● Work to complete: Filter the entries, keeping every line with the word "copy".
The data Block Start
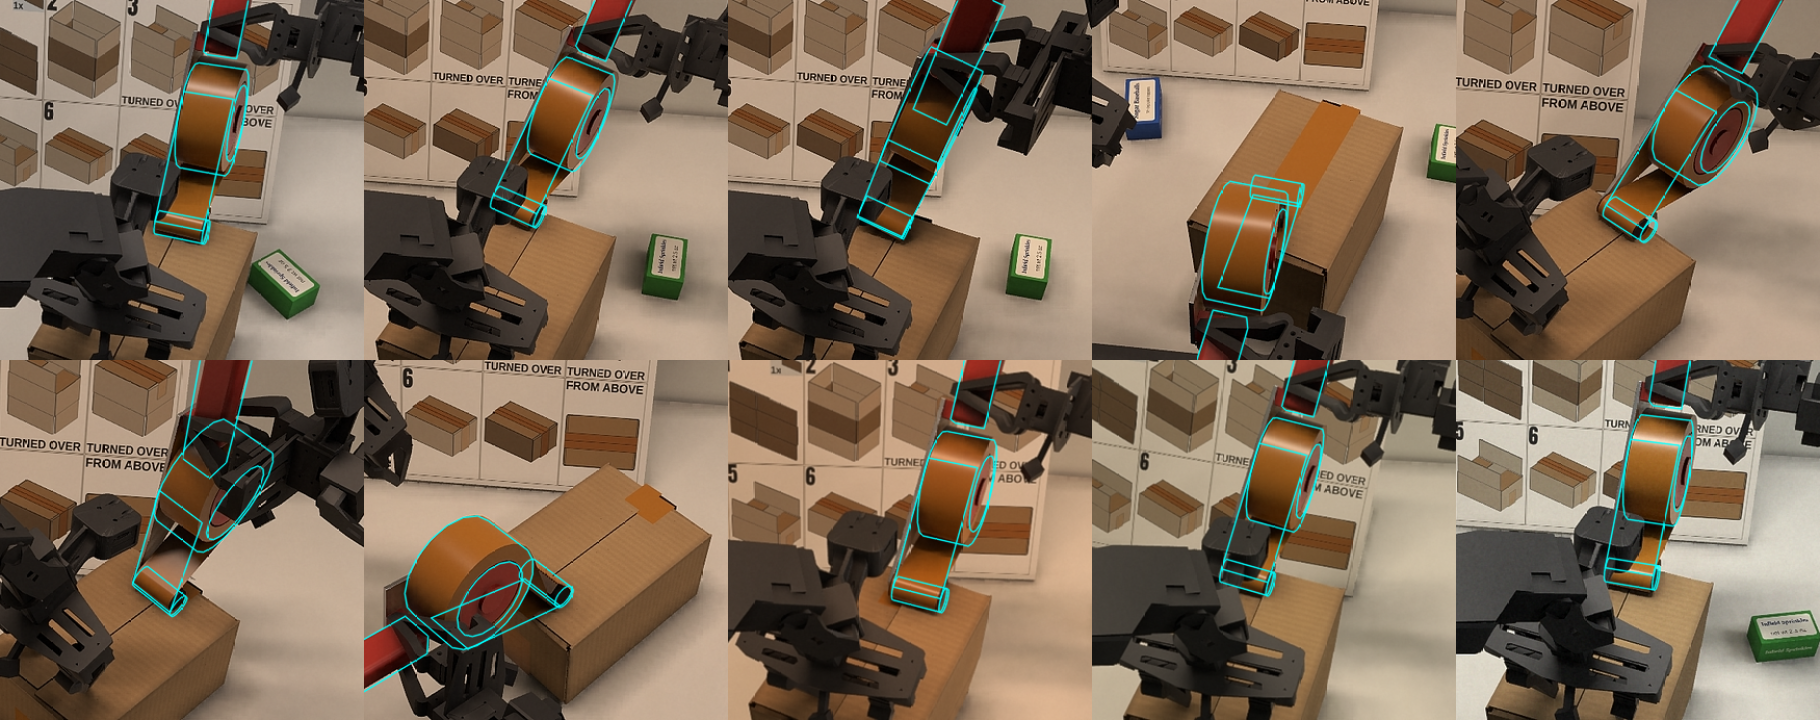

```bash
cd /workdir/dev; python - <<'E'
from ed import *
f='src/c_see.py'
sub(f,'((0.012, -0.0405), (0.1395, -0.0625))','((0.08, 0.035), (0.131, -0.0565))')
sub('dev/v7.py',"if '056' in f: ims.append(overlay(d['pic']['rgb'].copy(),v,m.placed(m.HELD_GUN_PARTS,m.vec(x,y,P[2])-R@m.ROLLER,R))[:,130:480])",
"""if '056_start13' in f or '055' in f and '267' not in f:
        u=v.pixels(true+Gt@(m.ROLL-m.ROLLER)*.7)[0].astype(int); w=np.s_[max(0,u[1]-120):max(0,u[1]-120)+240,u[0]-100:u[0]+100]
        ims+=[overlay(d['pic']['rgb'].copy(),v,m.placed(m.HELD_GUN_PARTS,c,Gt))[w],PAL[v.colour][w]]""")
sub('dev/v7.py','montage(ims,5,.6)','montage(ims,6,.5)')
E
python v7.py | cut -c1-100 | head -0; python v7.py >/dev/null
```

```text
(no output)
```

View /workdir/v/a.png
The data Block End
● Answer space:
sub('dev/v7.py',"if '056' in f: ims.append(overlay(d['pic']['rgb'].copy(),v,m.placed(m.HELD_GUN_PARTS,m.vec(x,y,P[2])-R@m.ROLLER,R))[:,130:480])",
        ims+=[overlay(d['pic']['rgb'].copy(),v,m.placed(m.HELD_GUN_PARTS,c,Gt))[w],PAL[v.colour][w]]""")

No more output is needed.